President Barack Obama's speech, which gave few new details on how he will tackle the banking crisis and flagging economy, helped push stocks lower. Photo / AP

President Barack Obama's speech, which gave few new details on how he will tackle the banking crisis and flagging economy, helped push stocks lower. Photo / AP

Words of hope from the new American President could do nothing to lift the fearful mood of world stockmarkets yesterday as concerns about the banking sector deepened.

Even as Barack Obama delivered his inauguration speech to the gathered masses in Washington, Wall Street traders were dumping banking stocks.

State Street - the world's biggest institutional asset manager - posted big losses in its commercial paper programme and investment portfolio and plunged 59 per cent, Citigroup fell 20 per cent and Bank of America lost 29 per cent. The ailing Royal Bank of Scotland fell 69 per cent in New York trading.

The sell-off pushed the benchmark Dow Jones index down 4 per cent - the biggest Inauguration Day drop in history. The S&P 500 closed down 5.3 per cent and the tech-heavy Nasdaq index closed down 5.8 per cent.

The negativity flowed around the globe with Japan's Nikkei falling 2 per cent Hong Kong's Hang Seng falling ****. Australia's ASX200 was down 1 per cent.

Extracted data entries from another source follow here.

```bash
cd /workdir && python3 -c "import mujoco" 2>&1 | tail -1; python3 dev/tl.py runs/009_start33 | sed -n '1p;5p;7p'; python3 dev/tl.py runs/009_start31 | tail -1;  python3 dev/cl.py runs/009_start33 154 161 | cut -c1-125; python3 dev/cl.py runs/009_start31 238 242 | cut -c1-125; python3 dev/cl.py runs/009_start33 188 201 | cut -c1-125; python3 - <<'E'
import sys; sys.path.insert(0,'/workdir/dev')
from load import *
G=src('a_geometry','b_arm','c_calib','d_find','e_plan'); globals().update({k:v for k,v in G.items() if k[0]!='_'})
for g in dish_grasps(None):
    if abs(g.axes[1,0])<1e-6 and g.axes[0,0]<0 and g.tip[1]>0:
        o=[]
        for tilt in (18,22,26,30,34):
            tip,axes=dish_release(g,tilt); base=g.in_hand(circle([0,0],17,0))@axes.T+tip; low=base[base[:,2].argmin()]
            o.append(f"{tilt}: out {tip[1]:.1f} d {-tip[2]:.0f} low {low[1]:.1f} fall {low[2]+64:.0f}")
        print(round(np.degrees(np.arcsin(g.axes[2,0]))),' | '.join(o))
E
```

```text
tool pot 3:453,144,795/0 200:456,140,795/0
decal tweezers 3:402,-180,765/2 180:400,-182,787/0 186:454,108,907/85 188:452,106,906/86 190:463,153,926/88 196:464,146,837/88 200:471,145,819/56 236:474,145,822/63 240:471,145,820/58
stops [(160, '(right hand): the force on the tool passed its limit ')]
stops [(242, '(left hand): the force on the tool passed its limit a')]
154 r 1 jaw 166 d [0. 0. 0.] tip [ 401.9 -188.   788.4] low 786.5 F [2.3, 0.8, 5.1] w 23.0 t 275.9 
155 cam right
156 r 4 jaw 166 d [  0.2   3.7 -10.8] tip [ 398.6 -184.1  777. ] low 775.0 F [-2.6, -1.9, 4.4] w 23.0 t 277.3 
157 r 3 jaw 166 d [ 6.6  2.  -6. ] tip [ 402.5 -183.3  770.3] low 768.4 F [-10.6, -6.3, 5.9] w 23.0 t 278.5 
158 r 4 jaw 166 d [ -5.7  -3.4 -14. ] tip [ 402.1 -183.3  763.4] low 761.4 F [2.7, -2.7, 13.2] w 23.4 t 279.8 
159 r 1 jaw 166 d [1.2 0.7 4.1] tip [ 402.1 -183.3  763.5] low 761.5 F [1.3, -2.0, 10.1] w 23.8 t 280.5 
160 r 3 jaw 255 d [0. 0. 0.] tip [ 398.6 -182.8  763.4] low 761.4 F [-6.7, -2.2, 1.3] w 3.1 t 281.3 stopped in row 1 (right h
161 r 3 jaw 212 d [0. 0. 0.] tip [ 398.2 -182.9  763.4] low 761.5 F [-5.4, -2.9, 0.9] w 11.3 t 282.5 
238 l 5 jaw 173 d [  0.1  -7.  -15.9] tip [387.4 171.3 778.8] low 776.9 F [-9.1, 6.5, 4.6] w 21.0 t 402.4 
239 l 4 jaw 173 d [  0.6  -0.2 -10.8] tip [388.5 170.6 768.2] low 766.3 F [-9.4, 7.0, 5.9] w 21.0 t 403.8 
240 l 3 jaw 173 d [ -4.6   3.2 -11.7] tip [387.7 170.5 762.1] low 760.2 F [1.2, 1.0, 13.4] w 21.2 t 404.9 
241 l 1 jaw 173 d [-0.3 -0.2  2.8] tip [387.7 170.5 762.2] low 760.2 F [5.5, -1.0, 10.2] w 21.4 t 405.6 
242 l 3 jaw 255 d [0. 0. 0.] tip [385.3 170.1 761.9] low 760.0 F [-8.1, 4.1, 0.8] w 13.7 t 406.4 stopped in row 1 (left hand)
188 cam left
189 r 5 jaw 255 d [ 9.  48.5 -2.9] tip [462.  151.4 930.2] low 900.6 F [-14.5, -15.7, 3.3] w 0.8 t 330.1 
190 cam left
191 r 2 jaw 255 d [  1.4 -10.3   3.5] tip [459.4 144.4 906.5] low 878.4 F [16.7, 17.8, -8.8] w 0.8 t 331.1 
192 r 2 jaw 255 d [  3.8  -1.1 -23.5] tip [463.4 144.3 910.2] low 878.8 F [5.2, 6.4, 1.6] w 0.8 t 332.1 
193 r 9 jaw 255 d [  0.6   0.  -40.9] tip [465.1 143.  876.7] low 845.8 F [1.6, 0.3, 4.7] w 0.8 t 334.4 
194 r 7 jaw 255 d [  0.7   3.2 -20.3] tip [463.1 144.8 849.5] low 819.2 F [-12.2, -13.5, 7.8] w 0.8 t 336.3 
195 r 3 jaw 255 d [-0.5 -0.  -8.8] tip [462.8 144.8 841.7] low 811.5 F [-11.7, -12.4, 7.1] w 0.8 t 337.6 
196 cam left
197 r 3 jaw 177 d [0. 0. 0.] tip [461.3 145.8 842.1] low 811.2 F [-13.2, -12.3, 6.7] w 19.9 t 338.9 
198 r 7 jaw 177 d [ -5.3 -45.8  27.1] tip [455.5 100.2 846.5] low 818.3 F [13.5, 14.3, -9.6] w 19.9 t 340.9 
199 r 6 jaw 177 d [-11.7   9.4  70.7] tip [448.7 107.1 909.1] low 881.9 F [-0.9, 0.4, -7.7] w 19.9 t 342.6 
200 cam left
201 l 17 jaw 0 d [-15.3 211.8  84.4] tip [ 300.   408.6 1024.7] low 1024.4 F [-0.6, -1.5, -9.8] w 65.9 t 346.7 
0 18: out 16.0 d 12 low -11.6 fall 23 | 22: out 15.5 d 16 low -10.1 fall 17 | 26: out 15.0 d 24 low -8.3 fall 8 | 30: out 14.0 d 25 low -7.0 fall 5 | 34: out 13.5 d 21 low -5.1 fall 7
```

In New Zealand the NZX-50, which has little real exposure to the banking sector, fell just 0.2 per cent.

Disappointment with Obama's inauguration speech, which laid out few new details on how his administration will tackle the banking crisis and flagging economy, helped push stocks lower.

Richard Cripps, chief market strategist for Stifel Nicolaus, said the market's decline was interrupted briefly by Obama's inauguration speech but that the markets then continued to trade on the problems in the financial sector.

"There's just tremendous fear and uncertainty in the banking sector," Cripps said. "Even those closest to the issue, like executives and analysts, there's a feeling of tremendous uncertainty. They're not giving any positive guidance because they just don't know. Lacking that [certainty] we're left to our worst fears, and that's what you're looking at with bank stocks."

"People still have expectations for his economic policies, but we know nothing concrete about them, so the market has no choice but to focus on the real economy and earnings," said Yutaka Miura, chief technical analyst at Shinko Securities in Tokyo.

But other market players said hopes that helped power a global stock rally around the New Year had been unrealistic.

"As for Obama, perhaps you can say his impact has worn off, but soon he'll actually start carrying out his policies and we'll start seeing a reaction to what he really does," said Nagayuki Yamagishi, a strategist at Mitsubishi UFJ Securities.